ちなみに、平城京の建設時も藤原京同様に滋賀県大津市の田上山(たなかみやま)から大量のヒノキが伐採されたため、その影響で現在もはげ山になっている部分があるそうです。

柱を地面から抜いてる模型。 屋根瓦をはずたり建物を解体している模型。

都が平城京に移った後ほとんど何も残らなかった藤原京との違いは、東大寺、薬師寺などの主要な寺院はその後も奈良の地に残り、平安京時代も「南都(なんと)」と呼ばれて宗教的な都市として残り続けました。

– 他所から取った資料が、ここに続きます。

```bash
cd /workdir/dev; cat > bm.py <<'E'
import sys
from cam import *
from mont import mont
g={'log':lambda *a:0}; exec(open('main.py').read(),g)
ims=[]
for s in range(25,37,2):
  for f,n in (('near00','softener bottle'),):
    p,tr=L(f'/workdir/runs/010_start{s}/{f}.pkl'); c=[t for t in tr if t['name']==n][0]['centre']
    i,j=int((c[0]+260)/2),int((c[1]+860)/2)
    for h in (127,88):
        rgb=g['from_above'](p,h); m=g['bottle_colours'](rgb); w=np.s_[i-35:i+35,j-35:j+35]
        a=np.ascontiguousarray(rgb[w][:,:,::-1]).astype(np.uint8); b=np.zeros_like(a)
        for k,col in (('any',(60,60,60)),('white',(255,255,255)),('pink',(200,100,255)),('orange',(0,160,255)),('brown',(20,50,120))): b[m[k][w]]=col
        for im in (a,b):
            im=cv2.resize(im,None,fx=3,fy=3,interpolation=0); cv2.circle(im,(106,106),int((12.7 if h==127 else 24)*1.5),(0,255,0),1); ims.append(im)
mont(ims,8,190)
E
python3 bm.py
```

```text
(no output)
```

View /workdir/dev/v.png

遷都後の平城宮跡は、徐々に荒れ地や田んぼや畑になり人々に忘れられて行きました。 再び認知されるのは江戸時代の後半だったそうです。

資料館を後にして、再び朱雀門を出た広場にやって来ました。 こちらには、オシャレなカフェやお土産物屋さんなどがあります。

そして、平城宮跡をより楽しむための施設「平城宮いざない館」に入ってみました。

復原工事の解説コーナー。 古代の大工道具のヤリガンナを使って柱を仕上げています。

平城宮の巨大な復原模型。

体験コーナー入口で兵士さんのお出迎え。

第一次大極殿の5分の1の復元模型。

木簡で遊んだり。

木組を体験したりと平城京の事を知ることができました。

遣唐使船とせんと君。

私は今まで、平城宮跡は何も無い所と言う印象を持っていましたが、今回じっくり巡ってみると以前より見どころも増えており歴史好きには1日でも楽しめる観光地になっていて驚きました。

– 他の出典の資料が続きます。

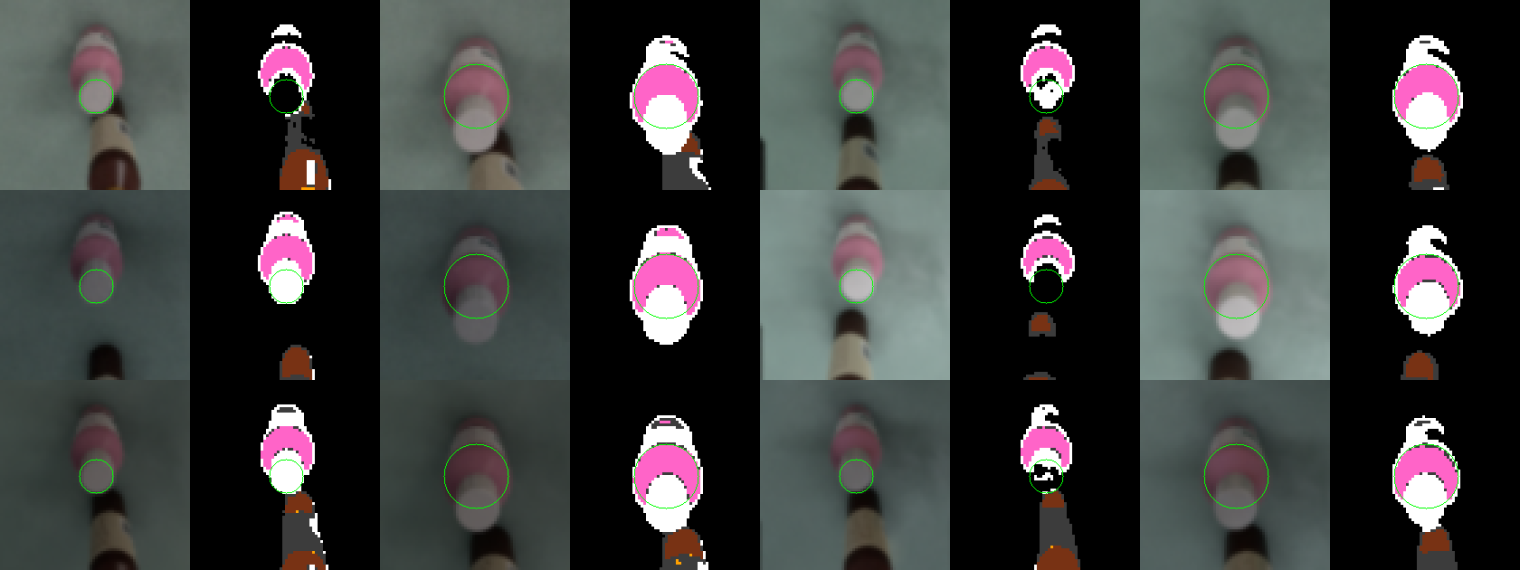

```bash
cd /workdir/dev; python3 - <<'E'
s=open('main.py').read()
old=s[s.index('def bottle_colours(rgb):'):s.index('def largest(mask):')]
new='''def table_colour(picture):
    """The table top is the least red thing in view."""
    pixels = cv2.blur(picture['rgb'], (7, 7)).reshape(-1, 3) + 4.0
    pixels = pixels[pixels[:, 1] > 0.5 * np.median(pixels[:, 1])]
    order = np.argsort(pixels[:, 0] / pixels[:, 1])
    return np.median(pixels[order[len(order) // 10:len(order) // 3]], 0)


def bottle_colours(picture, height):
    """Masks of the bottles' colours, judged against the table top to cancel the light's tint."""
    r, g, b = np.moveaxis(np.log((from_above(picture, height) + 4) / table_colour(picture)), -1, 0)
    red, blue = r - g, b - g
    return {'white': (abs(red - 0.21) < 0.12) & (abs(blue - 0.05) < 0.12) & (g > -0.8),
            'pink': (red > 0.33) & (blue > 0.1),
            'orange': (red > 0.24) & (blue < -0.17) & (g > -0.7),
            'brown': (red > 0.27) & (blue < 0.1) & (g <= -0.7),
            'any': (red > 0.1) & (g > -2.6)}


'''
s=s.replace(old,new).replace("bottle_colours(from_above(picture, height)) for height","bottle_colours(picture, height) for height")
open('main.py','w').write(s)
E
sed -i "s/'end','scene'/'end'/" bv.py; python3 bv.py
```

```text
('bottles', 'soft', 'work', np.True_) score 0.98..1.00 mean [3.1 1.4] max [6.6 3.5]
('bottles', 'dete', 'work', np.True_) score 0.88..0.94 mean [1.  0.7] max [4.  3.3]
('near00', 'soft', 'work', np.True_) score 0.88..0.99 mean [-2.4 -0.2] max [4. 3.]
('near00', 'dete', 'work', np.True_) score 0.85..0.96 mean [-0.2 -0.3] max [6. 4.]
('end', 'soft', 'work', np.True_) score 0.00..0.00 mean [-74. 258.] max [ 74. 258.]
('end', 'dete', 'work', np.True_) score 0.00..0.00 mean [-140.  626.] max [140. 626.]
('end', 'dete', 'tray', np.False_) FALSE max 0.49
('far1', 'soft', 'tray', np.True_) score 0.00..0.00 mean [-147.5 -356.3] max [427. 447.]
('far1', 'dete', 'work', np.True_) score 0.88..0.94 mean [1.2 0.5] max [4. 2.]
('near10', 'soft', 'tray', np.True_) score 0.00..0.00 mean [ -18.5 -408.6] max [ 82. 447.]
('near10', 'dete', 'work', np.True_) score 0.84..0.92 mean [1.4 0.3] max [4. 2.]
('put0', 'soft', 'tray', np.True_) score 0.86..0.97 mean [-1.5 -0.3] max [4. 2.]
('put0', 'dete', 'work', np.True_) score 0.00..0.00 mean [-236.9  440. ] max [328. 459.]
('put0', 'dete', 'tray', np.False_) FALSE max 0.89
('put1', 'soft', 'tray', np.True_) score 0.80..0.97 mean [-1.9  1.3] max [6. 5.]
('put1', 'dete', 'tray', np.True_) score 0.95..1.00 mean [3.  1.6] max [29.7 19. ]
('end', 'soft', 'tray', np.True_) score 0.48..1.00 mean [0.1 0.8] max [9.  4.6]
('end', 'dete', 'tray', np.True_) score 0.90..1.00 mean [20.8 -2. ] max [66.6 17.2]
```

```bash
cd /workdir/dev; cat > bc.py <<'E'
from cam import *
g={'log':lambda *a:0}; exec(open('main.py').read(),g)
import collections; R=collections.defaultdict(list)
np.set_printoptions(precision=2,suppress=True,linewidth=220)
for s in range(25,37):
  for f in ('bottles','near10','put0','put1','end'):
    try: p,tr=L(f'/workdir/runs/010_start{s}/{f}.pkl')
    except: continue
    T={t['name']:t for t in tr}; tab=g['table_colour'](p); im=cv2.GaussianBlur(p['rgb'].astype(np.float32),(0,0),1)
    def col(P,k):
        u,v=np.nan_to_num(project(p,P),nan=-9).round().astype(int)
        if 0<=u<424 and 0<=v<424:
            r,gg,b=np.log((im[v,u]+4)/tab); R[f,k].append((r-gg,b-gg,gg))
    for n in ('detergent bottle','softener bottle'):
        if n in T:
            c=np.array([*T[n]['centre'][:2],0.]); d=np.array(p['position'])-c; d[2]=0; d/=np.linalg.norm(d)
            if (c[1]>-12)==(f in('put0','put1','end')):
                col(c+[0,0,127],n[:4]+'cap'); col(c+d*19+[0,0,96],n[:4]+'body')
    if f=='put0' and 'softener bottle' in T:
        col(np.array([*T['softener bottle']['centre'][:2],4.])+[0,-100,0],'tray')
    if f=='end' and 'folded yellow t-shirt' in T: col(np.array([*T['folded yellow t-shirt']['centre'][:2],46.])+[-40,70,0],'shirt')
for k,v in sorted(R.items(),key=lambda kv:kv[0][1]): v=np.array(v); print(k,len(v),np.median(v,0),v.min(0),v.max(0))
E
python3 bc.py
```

また、季節を変えると自然観察などの楽しみもあると思います。

帰り際に朱雀門の前の広場を通ると、小学生ぐらいの男の子達が野球をして遊んでいました。 観光客の他にも近所から散歩する人もちらほら見かけました。 平城京が華やかだった時代も見てみたい気がしますが、現在のように観光地としてだけでは無く地元の人たちが自然に集まる雰囲気も奈良らしくゆるくていいなと思いました。